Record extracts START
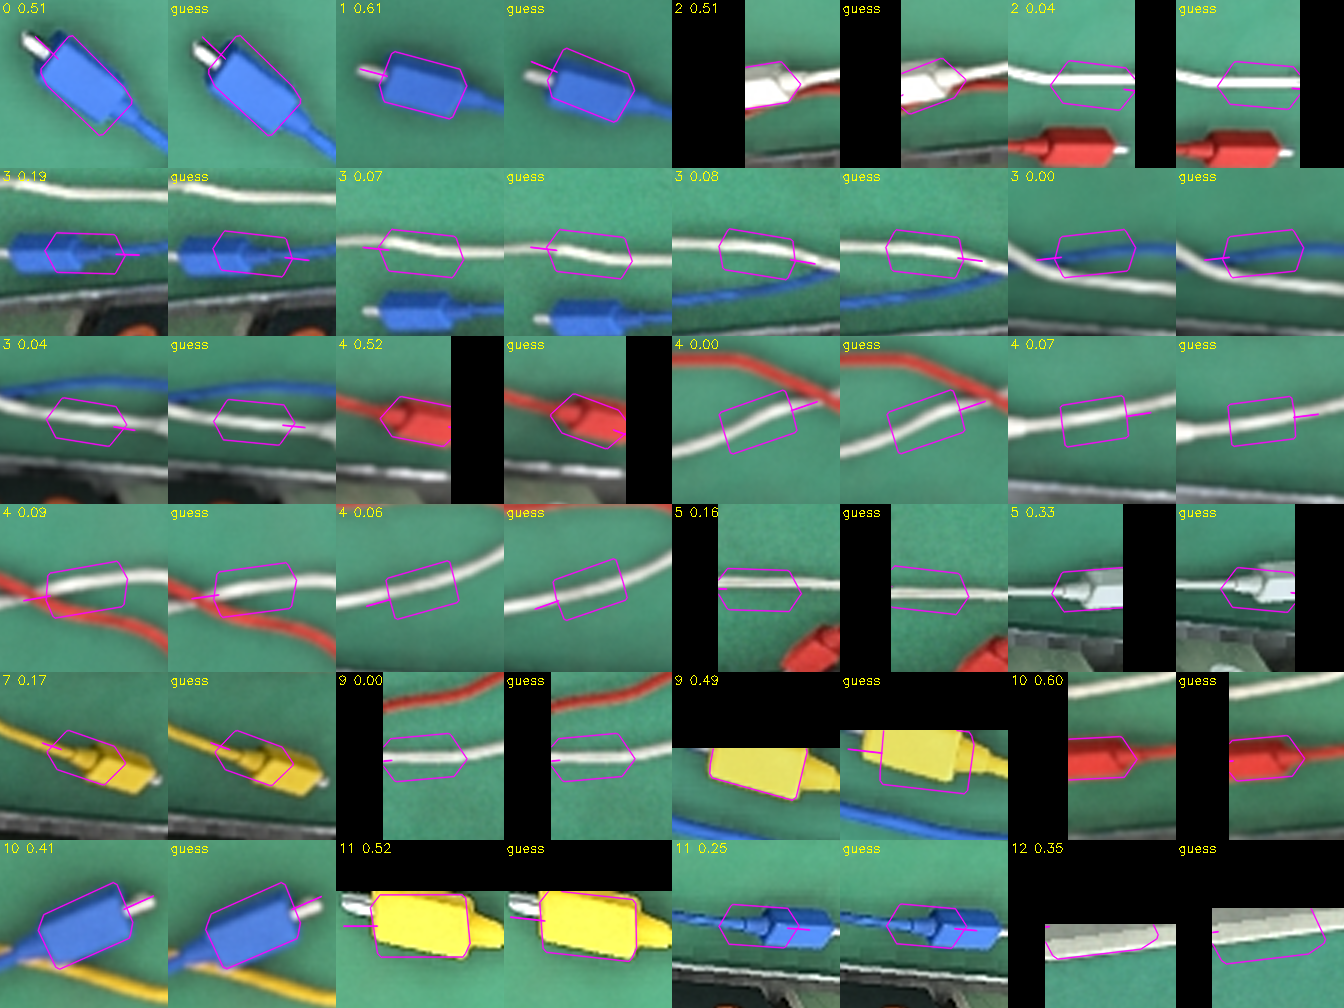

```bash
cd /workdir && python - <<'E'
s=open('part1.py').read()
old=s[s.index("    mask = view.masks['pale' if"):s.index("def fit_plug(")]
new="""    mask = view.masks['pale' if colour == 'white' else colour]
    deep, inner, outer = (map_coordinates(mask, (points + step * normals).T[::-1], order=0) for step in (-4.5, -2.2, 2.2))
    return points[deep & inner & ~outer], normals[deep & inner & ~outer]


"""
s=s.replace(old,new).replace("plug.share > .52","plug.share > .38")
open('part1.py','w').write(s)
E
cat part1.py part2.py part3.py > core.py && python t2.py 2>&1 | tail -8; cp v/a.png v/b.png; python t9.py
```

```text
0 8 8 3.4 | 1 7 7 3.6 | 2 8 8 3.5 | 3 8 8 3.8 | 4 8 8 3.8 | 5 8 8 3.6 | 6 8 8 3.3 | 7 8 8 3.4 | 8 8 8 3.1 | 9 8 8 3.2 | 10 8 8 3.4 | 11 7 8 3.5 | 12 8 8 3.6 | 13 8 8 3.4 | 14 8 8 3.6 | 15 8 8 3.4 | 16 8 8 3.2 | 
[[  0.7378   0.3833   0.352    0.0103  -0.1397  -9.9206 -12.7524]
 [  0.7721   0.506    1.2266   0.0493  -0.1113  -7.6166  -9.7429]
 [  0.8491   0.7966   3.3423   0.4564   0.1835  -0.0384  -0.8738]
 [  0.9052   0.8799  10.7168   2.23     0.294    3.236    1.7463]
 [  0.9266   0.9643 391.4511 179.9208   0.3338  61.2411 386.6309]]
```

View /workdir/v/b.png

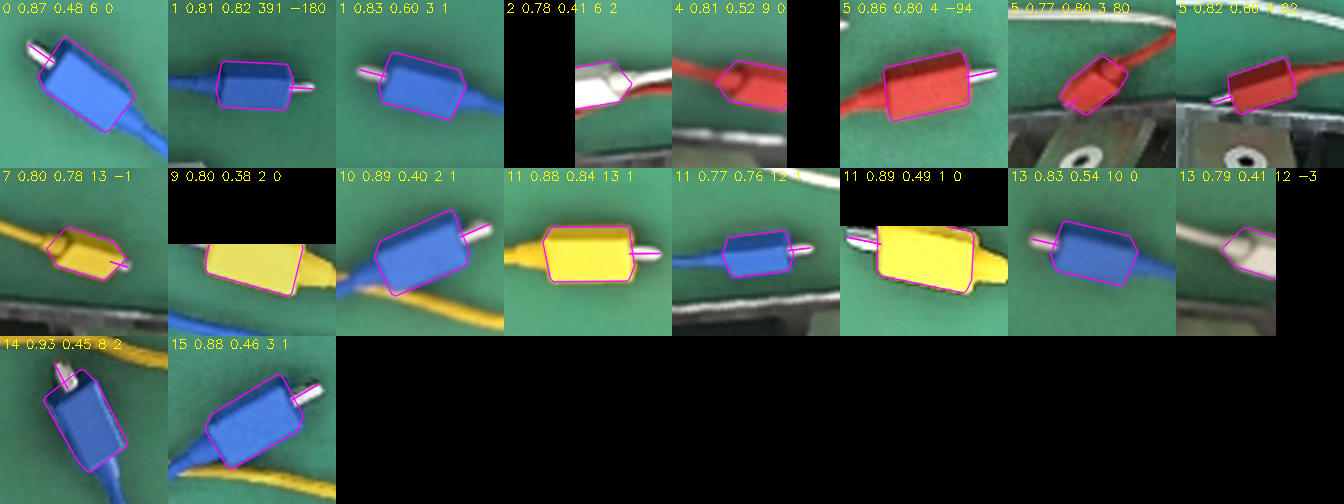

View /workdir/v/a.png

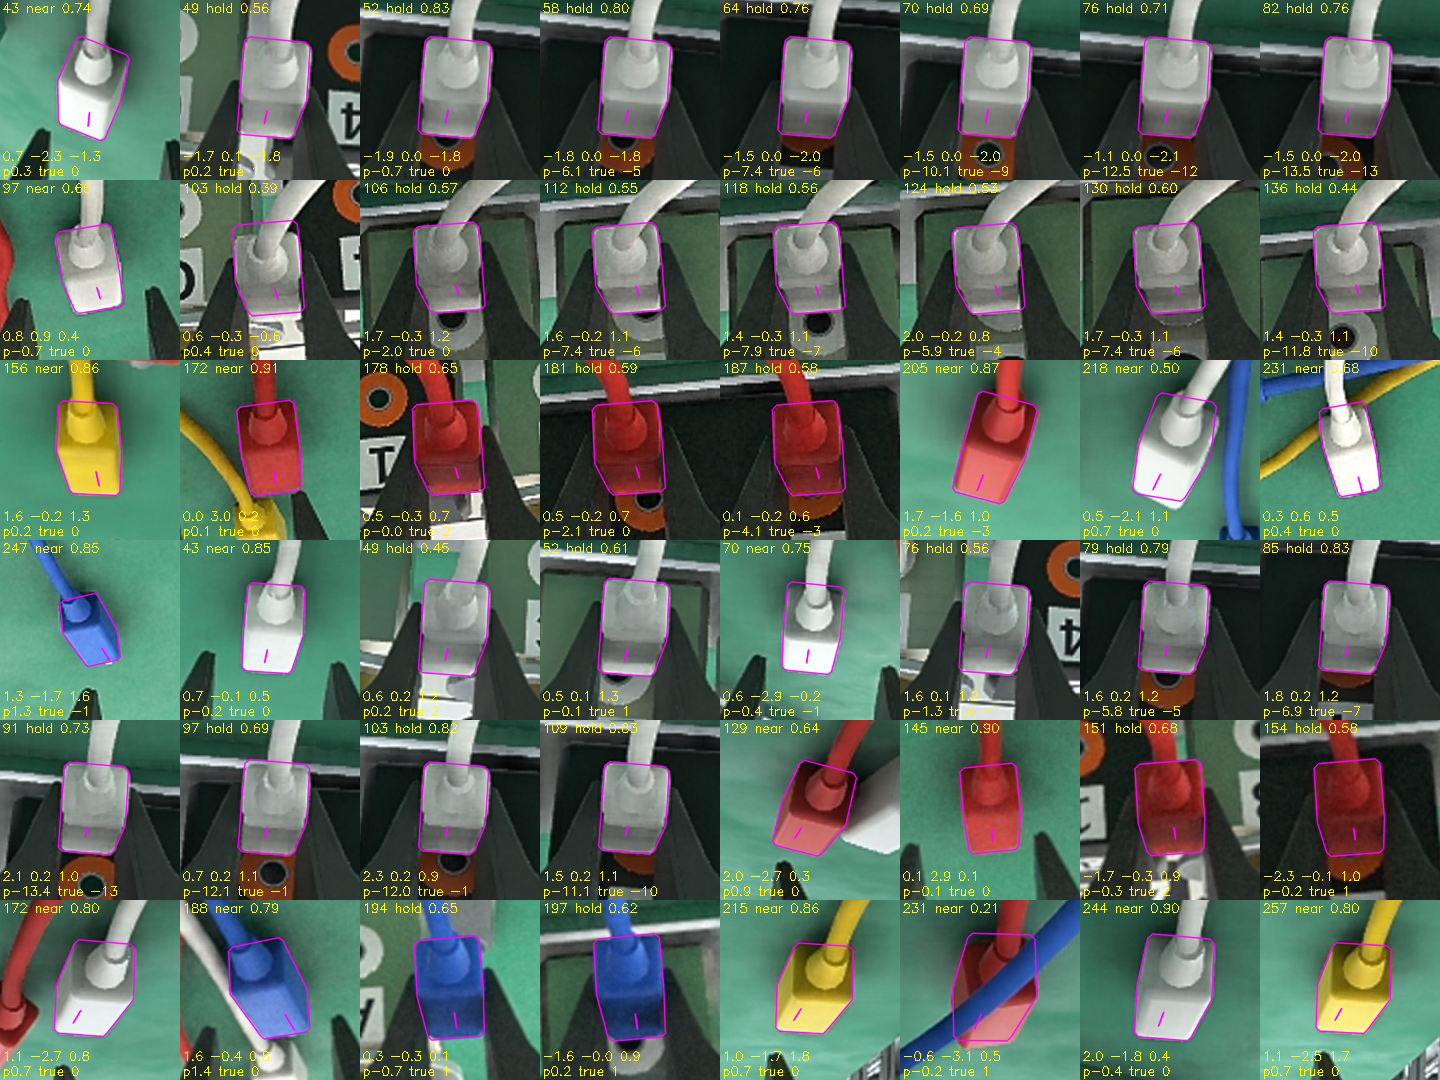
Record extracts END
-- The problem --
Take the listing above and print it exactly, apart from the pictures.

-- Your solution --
```bash
cd /workdir && python - <<'E'
s=open('part1.py').read()
old=s[s.index("    mask = view.masks['pale' if"):s.index("def fit_plug(")]
new="""    mask = view.masks['pale' if colour == 'white' else colour]
    deep, inner, outer = (map_coordinates(mask, (points + step * normals).T[::-1], order=0) for step in (-4.5, -2.2, 2.2))
    return points[deep & inner & ~outer], normals[deep & inner & ~outer]


"""
s=s.replace(old,new).replace("plug.share > .52","plug.share > .38")
open('part1.py','w').write(s)
E
cat part1.py part2.py part3.py > core.py && python t2.py 2>&1 | tail -8; cp v/a.png v/b.png; python t9.py
```

```text
0 8 8 3.4 | 1 7 7 3.6 | 2 8 8 3.5 | 3 8 8 3.8 | 4 8 8 3.8 | 5 8 8 3.6 | 6 8 8 3.3 | 7 8 8 3.4 | 8 8 8 3.1 | 9 8 8 3.2 | 10 8 8 3.4 | 11 7 8 3.5 | 12 8 8 3.6 | 13 8 8 3.4 | 14 8 8 3.6 | 15 8 8 3.4 | 16 8 8 3.2 | 
[[  0.7378   0.3833   0.352    0.0103  -0.1397  -9.9206 -12.7524]
 [  0.7721   0.506    1.2266   0.0493  -0.1113  -7.6166  -9.7429]
 [  0.8491   0.7966   3.3423   0.4564   0.1835  -0.0384  -0.8738]
 [  0.9052   0.8799  10.7168   2.23     0.294    3.236    1.7463]
 [  0.9266   0.9643 391.4511 179.9208   0.3338  61.2411 386.6309]]
```

View /workdir/v/b.png


View /workdir/v/a.png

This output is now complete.